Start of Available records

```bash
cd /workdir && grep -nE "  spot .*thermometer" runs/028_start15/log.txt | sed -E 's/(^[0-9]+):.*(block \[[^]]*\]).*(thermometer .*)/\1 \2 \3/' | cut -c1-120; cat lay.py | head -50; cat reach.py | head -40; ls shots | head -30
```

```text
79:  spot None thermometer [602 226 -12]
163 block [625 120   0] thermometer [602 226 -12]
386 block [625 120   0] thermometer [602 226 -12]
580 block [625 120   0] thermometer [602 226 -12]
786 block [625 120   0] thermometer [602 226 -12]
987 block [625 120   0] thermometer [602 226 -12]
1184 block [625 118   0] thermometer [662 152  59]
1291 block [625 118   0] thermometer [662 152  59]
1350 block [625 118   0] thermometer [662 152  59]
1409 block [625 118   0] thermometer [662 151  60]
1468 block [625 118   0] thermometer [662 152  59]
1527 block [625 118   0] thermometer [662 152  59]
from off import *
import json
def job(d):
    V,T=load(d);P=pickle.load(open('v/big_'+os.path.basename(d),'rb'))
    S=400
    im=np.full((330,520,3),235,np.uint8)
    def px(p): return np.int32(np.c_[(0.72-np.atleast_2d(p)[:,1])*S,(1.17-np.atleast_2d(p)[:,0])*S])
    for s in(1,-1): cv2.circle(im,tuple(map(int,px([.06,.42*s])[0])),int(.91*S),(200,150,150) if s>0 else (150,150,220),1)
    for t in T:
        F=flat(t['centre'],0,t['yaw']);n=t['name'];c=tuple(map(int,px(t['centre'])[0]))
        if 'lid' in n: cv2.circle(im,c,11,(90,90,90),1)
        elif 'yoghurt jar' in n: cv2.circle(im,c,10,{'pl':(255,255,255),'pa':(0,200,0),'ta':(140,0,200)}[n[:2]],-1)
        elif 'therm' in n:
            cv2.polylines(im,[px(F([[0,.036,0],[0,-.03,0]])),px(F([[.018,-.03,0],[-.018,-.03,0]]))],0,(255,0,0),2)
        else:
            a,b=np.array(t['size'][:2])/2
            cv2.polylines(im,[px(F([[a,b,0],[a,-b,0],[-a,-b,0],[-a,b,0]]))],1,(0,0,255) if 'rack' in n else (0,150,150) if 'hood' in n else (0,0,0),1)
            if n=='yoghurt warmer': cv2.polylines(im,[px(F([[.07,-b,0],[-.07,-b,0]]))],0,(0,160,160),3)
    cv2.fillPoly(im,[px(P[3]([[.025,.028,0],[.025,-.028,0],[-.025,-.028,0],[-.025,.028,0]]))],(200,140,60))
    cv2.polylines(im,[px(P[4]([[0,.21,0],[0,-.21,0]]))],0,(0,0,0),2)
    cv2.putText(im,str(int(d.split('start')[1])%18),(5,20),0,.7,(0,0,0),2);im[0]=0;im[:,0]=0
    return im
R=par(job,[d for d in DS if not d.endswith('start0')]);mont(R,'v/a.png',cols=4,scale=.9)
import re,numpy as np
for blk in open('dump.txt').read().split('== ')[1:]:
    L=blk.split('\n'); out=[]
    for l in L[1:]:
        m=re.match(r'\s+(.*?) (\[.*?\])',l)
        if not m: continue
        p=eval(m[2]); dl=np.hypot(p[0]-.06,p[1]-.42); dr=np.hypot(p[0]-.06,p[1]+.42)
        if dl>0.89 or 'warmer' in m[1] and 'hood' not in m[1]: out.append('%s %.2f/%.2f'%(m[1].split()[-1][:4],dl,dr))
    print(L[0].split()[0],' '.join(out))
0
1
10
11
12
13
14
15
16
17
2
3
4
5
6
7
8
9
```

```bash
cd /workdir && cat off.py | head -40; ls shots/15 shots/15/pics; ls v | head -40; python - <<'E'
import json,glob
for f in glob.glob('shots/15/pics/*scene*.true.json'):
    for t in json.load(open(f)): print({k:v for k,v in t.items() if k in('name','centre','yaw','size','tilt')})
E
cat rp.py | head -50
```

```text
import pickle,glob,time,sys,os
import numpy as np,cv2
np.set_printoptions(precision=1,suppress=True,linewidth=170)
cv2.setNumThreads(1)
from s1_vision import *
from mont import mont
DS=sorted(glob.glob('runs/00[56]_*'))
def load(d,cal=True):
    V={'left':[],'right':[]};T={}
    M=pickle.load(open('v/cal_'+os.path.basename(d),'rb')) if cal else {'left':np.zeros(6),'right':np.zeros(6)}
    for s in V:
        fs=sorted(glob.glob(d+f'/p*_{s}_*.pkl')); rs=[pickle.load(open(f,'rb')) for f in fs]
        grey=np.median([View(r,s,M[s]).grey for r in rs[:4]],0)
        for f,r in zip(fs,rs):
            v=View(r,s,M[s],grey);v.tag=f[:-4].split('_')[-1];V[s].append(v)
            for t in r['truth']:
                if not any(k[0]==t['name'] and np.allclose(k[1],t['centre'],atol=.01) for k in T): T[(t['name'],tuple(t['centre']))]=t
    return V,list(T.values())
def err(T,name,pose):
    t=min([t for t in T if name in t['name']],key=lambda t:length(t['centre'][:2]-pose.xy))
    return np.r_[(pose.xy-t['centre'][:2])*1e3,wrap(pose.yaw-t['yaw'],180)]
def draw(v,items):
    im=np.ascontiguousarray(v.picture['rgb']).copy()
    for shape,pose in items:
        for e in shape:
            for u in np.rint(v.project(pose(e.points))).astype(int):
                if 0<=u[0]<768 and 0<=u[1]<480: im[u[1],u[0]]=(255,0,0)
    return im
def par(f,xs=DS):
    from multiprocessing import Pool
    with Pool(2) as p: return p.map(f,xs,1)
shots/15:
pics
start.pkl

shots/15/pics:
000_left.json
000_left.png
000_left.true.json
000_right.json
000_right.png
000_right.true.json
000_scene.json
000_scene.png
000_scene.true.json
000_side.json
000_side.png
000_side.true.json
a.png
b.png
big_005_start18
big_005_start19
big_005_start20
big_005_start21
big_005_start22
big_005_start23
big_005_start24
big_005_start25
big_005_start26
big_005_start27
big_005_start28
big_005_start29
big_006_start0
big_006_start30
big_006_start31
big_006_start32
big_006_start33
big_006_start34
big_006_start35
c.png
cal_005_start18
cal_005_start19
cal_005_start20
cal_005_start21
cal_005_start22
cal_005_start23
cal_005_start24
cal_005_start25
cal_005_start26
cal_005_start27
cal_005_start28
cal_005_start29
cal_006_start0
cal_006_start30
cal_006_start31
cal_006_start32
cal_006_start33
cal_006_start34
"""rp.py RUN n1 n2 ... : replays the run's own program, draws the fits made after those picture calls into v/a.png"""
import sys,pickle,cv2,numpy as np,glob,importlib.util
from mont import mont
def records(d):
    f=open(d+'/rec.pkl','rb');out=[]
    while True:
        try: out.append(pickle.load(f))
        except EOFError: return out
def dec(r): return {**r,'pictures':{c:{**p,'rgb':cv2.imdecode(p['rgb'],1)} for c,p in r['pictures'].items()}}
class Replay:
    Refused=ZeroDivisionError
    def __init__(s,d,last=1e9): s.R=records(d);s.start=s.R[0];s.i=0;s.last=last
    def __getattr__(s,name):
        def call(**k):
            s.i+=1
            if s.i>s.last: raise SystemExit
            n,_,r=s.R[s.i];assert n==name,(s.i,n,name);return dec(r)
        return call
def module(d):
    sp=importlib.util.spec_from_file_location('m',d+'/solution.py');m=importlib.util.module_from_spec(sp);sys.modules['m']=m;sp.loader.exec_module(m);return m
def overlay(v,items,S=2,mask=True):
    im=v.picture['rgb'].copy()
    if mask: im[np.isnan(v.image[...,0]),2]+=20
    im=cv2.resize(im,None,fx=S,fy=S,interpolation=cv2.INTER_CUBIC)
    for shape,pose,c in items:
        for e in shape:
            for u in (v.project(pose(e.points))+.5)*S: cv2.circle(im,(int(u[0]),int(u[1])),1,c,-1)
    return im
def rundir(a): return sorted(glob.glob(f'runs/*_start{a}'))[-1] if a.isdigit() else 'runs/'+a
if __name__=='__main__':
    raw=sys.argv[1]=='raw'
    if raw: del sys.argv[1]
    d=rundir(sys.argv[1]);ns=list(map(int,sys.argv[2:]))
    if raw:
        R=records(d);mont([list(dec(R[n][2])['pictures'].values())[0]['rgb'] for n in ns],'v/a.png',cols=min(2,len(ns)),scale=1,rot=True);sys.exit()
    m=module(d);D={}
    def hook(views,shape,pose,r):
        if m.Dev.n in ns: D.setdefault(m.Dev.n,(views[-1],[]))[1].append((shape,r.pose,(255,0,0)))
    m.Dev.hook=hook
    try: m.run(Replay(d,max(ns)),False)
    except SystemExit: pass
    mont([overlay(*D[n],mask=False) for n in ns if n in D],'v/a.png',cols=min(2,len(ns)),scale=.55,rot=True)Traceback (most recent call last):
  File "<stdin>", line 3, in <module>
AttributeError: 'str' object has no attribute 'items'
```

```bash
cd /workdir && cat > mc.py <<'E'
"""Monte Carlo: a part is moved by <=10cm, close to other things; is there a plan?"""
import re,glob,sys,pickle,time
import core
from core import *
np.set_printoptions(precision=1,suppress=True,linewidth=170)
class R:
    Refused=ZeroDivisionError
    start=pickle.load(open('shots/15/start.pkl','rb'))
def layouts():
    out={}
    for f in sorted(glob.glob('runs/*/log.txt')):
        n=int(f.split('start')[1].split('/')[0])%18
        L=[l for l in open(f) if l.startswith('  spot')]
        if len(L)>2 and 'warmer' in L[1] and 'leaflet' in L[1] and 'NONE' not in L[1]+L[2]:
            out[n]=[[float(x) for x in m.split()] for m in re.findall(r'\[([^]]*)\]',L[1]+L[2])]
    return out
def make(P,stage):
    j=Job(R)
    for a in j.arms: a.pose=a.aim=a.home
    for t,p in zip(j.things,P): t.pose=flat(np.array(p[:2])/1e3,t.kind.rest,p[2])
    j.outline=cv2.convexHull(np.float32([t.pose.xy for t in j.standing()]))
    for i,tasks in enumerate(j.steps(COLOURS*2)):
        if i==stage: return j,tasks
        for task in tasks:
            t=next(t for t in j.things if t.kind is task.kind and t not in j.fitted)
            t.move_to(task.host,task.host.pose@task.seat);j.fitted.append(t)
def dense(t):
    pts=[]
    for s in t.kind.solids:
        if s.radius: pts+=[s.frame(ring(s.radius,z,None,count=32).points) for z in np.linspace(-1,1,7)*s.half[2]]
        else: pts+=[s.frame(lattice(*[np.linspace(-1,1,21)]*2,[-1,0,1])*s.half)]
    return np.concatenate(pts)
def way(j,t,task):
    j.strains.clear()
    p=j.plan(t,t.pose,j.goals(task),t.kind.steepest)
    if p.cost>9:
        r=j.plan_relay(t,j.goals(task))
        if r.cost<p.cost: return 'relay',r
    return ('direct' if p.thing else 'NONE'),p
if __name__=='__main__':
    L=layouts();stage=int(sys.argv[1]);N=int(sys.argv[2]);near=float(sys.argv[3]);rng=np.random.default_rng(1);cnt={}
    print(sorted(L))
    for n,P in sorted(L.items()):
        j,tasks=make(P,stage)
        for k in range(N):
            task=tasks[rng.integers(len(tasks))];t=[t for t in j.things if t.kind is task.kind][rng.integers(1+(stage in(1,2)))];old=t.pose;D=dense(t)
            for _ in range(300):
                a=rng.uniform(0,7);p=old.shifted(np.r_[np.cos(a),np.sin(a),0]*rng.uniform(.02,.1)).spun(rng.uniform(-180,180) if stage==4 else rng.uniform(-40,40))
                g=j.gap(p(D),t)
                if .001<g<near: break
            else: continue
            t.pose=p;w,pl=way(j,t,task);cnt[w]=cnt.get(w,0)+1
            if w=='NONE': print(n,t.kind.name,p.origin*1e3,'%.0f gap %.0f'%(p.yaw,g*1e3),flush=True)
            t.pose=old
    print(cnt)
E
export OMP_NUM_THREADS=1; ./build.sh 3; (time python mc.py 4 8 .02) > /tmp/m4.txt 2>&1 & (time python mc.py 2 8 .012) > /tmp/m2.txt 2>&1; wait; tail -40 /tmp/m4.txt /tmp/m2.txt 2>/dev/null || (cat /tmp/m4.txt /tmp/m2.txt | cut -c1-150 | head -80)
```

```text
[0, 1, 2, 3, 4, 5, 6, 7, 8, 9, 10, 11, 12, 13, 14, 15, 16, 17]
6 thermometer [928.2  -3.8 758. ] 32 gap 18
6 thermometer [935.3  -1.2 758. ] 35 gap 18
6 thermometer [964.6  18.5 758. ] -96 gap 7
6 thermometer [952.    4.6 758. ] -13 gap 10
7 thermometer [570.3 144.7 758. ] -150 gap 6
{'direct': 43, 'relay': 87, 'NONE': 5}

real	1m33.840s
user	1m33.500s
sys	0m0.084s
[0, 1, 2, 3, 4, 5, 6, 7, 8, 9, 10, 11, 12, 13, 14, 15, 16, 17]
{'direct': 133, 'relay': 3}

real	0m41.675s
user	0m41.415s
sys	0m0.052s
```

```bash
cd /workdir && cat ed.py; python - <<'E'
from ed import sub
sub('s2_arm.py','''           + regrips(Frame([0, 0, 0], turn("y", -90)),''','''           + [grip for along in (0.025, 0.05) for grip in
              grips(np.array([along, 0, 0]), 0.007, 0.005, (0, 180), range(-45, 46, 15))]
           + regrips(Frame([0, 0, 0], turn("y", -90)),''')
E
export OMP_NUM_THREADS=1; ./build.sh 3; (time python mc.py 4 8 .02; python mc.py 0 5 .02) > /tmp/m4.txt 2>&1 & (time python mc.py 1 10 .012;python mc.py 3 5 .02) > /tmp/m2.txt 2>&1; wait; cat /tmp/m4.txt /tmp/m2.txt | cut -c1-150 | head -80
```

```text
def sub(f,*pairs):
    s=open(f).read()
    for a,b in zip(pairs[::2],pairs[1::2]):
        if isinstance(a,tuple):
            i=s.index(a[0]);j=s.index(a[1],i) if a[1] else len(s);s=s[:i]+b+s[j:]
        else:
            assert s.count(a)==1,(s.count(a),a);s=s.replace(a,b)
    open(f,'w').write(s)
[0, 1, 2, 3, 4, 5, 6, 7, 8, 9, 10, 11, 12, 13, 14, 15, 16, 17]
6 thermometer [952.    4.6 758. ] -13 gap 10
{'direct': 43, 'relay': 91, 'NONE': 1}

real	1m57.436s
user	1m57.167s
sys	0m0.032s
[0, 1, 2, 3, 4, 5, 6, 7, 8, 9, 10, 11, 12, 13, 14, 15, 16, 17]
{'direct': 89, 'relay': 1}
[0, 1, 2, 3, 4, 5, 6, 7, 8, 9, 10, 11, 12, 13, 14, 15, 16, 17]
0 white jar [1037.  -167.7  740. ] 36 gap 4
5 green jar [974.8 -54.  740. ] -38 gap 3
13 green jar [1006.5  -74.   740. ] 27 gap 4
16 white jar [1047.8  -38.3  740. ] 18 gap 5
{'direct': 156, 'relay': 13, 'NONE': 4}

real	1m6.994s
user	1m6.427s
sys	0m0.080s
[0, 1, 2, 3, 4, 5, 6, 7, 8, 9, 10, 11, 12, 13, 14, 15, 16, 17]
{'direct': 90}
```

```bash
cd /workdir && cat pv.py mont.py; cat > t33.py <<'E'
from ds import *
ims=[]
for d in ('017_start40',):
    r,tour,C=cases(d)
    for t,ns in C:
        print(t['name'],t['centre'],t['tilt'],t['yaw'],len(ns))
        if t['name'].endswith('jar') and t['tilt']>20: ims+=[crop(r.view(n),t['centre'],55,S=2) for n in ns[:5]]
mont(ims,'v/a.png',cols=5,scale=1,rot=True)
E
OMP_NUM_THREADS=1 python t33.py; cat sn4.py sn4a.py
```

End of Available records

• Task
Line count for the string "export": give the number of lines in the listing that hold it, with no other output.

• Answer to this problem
2